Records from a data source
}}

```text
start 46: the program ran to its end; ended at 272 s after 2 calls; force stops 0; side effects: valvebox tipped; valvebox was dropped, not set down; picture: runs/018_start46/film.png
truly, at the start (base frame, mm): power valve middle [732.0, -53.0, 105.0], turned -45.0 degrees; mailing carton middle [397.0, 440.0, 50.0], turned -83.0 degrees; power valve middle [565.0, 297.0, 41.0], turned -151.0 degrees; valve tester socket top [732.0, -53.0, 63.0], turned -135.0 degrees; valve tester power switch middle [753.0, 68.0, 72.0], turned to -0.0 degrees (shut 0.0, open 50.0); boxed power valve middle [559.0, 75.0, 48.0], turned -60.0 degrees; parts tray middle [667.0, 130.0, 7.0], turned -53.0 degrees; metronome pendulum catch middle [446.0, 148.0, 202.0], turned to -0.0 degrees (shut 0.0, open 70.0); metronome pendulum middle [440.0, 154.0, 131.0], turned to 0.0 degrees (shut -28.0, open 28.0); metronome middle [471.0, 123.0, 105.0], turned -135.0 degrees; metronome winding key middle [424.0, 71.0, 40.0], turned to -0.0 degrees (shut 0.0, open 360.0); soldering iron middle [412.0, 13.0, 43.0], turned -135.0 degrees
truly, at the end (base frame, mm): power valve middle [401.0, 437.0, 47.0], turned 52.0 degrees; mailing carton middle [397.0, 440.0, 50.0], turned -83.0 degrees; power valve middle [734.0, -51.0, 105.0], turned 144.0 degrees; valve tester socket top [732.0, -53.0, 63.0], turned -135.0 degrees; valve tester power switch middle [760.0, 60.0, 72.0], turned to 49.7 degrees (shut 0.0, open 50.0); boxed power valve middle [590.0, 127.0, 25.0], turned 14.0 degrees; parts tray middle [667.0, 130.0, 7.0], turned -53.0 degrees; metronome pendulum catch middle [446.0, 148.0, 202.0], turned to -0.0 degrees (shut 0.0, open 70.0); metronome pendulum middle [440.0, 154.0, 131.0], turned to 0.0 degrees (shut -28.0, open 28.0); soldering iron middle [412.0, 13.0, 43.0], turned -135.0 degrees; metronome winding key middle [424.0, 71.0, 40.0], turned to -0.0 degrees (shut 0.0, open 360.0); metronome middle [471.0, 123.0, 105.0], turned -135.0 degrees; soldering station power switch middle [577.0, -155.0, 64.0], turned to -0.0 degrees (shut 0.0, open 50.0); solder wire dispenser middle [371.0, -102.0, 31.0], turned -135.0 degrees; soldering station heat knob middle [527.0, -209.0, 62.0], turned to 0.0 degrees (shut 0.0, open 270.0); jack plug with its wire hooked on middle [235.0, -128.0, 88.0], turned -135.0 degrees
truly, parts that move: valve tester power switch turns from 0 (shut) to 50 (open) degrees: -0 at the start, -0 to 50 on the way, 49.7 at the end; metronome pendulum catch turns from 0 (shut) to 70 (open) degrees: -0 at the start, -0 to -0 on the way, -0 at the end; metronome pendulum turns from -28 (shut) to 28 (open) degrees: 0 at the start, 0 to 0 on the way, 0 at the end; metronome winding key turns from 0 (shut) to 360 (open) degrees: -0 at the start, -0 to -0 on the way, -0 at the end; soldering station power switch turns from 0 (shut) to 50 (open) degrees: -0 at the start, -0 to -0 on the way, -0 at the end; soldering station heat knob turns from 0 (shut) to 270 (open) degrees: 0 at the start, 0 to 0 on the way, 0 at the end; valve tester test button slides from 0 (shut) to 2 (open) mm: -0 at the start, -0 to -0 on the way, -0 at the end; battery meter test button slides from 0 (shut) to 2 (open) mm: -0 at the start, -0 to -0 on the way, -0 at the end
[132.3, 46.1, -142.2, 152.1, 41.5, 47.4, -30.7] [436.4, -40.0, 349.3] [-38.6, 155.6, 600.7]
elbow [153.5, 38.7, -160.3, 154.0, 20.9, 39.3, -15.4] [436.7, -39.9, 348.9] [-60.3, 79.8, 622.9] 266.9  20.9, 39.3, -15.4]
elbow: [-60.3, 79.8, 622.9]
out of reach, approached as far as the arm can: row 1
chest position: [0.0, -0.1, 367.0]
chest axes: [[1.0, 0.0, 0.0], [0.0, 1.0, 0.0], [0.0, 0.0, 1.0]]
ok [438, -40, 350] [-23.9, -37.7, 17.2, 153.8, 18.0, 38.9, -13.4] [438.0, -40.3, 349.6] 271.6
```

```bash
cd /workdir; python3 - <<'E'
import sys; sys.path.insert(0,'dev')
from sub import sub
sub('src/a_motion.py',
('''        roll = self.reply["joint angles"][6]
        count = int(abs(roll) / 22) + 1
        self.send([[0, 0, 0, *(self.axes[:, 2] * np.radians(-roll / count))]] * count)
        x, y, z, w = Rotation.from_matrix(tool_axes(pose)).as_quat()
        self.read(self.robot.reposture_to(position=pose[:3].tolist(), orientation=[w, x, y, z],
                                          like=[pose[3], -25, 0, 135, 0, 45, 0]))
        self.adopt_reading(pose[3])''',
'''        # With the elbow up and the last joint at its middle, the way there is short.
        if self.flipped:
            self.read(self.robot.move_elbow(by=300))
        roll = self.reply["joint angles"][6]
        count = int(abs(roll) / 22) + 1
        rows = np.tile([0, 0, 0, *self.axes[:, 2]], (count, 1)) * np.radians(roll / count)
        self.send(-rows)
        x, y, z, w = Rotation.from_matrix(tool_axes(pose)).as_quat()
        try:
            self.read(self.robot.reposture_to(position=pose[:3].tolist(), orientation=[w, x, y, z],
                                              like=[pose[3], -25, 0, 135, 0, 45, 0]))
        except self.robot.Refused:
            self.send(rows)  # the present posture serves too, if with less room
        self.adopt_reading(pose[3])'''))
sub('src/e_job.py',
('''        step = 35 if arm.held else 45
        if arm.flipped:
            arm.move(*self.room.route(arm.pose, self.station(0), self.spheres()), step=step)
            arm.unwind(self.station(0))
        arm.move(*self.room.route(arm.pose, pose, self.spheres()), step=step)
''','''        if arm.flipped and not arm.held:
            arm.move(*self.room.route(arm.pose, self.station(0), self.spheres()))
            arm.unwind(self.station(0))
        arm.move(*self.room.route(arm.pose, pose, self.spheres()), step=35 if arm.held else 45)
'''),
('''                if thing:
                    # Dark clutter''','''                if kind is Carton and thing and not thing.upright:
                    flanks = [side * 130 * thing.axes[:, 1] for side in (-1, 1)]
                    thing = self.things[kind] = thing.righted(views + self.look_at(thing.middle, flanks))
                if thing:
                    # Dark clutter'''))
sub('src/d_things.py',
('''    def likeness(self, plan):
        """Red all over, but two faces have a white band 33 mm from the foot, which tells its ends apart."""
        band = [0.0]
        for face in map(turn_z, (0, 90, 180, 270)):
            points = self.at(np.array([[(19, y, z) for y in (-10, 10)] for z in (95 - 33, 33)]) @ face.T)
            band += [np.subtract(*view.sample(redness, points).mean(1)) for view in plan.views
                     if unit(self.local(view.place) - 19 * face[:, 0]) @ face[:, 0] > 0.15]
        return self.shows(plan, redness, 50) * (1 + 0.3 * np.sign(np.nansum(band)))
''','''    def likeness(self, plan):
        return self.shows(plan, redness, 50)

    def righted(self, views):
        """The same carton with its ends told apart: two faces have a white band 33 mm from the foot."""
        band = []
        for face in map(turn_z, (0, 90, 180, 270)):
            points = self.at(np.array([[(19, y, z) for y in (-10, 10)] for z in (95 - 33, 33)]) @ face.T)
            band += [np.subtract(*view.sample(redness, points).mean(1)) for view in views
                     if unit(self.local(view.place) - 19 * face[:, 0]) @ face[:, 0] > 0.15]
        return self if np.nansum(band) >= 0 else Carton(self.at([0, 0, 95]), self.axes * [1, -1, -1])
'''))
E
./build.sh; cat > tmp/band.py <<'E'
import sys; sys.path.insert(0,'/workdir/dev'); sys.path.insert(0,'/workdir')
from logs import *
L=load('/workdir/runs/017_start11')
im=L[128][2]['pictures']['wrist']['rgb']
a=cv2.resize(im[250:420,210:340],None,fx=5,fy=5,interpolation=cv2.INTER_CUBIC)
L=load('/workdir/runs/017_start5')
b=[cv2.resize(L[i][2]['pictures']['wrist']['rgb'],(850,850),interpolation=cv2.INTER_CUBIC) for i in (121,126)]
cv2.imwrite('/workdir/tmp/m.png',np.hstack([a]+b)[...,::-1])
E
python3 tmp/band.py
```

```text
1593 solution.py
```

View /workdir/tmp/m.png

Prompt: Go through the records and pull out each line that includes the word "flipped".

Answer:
        if self.flipped:
        if arm.flipped:
''','''        if arm.flipped and not arm.held:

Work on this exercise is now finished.